Other notable events at this year's UNGA that addressed global health issues included:
- A high-level side event that spotlighted the crucial role community-based health care plays in moving the world toward UHC, with a focus on how those systems can include support for mental health and disability responsive interventions. As an example of a successful model, the meeting looked at the Sheikh Hasina Initiative of Community Clinics in Bangladesh, where about 14,500 community clinics around the country operate as one-stop service centers for health, family planning, and nutrition, as well as for screening mental health and neurological disorders. The model has considerably improved healthcare delivery at the grassroots level – especially to women and children – as it boosts access to low-cost or no-cost healthcare resources, including 30 essential drugs, contraceptives and insulin.
- A meeting calling for member states to commit to finding a combined approach to fighting eliminable diseases and building resilient health systems. The meeting highlighted the progress Southeast Asia has made on disease elimination – of the 50 countries that have eliminated at least one neglected tropical disease, seven are in the Southeast Asian region.
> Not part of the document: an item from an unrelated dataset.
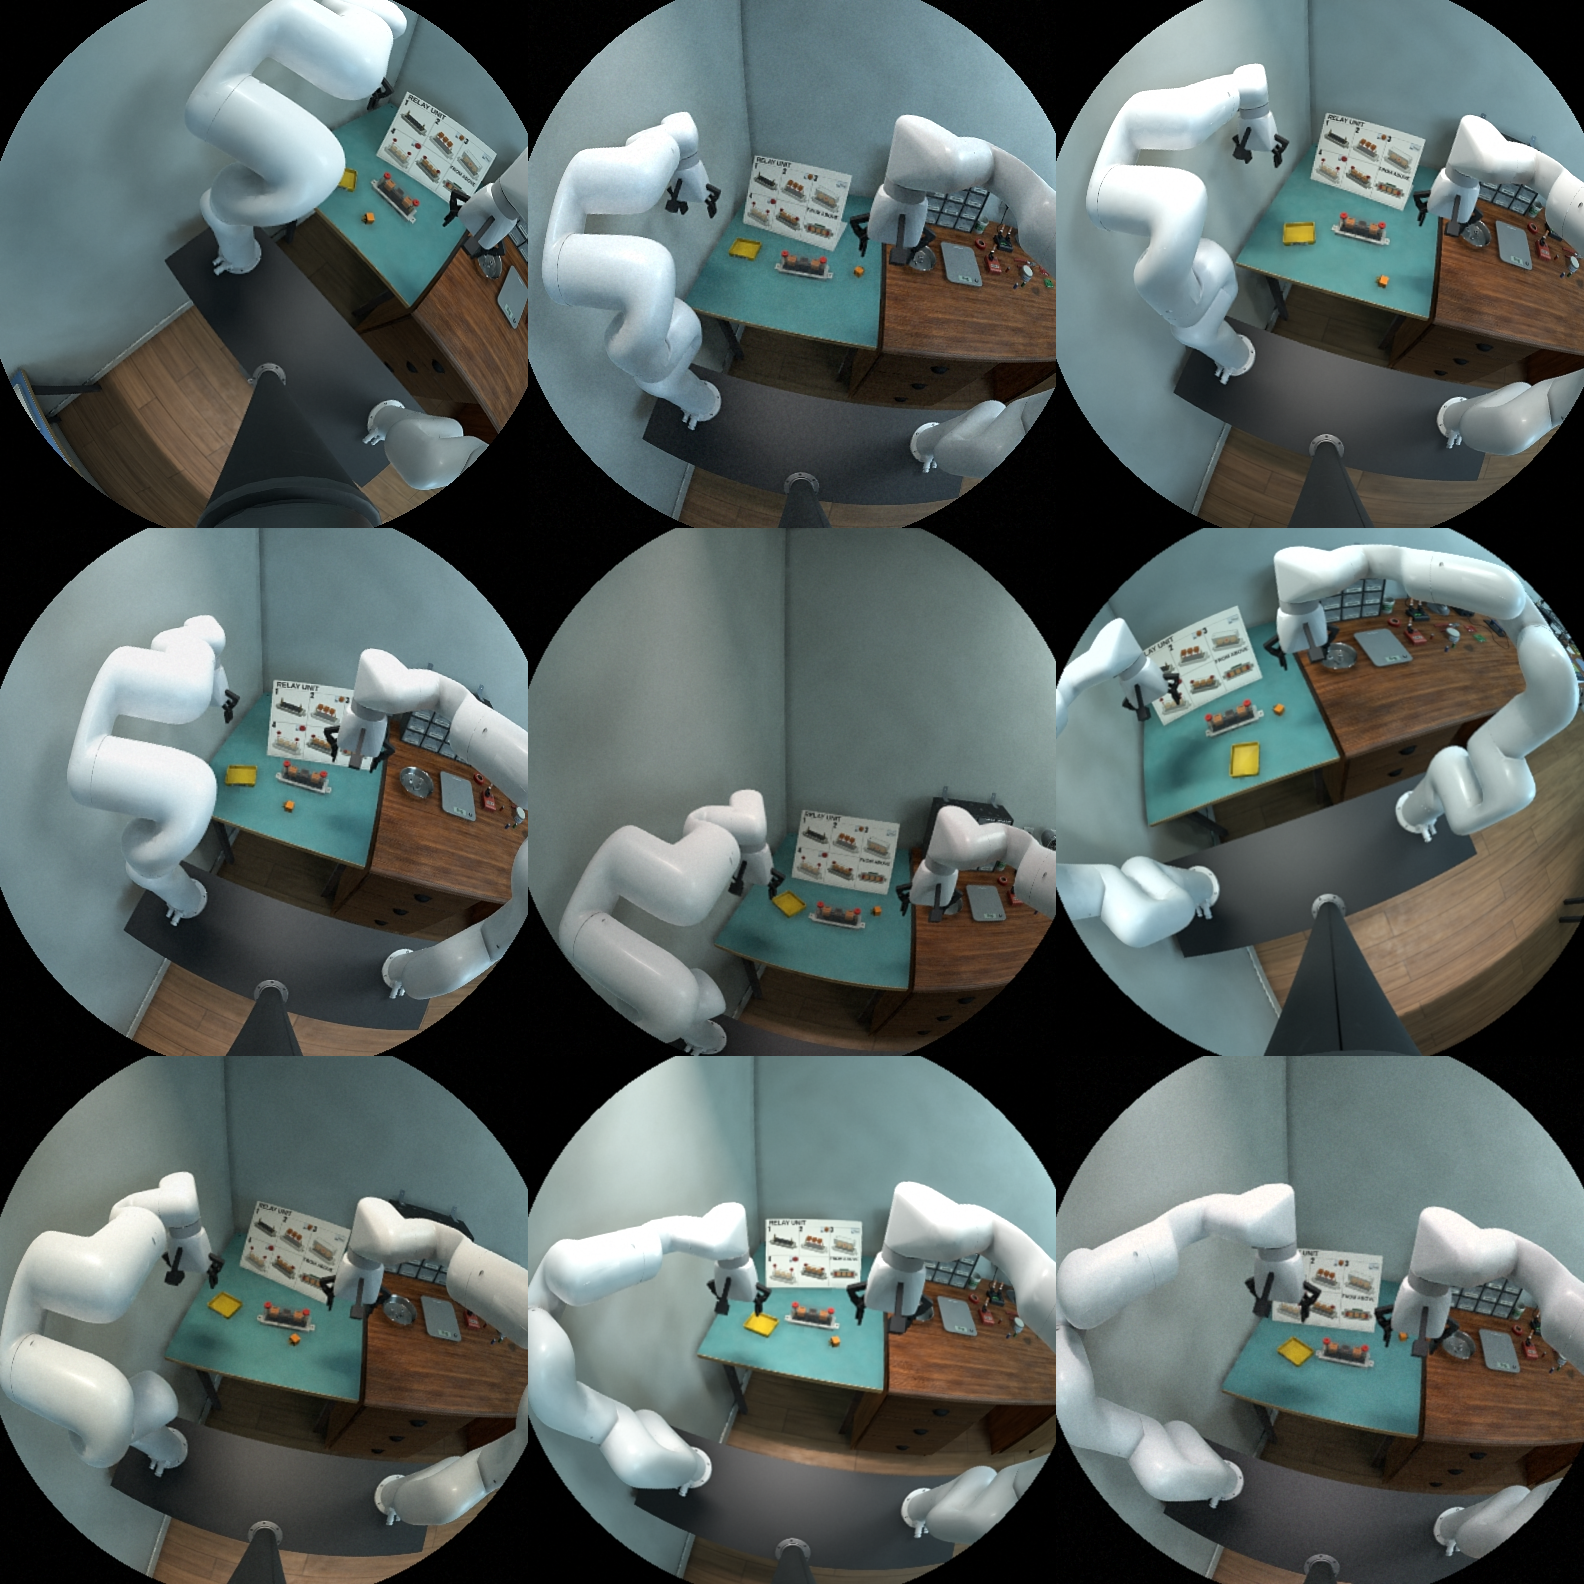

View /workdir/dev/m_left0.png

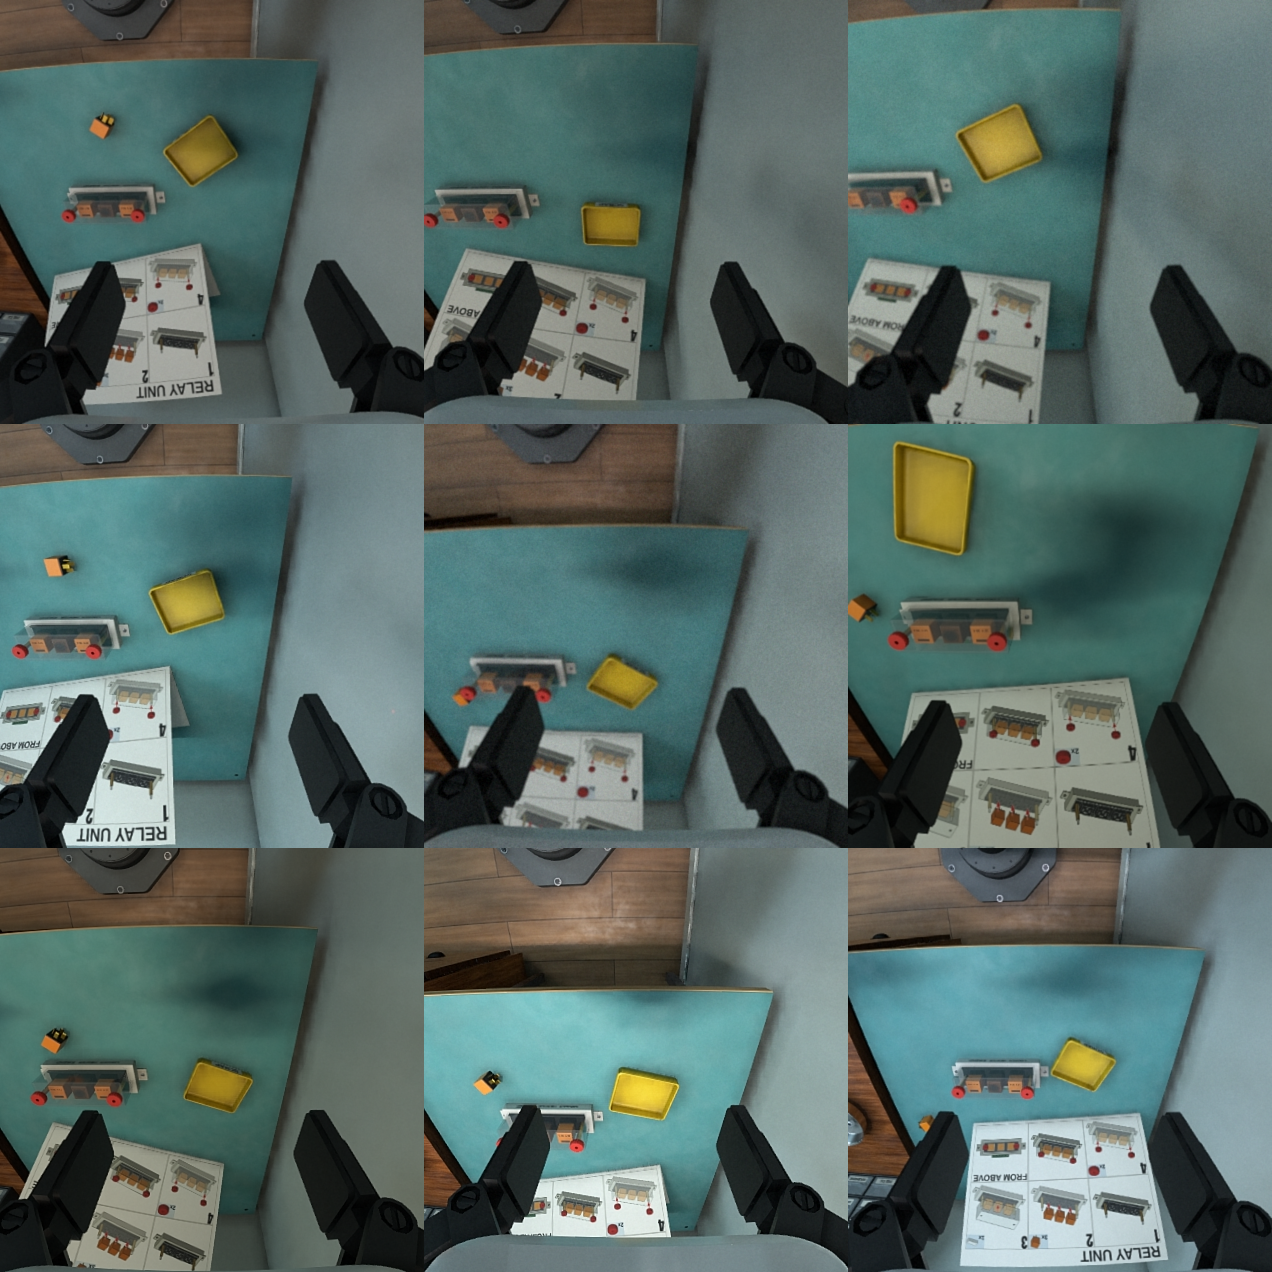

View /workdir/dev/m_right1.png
- A high-level sideline event urging governments to put women, children, and adolescents at the center of global health efforts. South African President Cyril Ramaphosa said securing the health of those groups will "fundamentally improve the health and well-being of all humanity." According to UNICEF, 15,000 children under 5 die every day, most of them from preventable causes. Ramaphosa noted that if, between now and 2035, member states invested $5 per person per year in health systems and high-impact health interventions for women and children in high-burden countries "the value of the economic and social benefits would be nine times greater than that amount."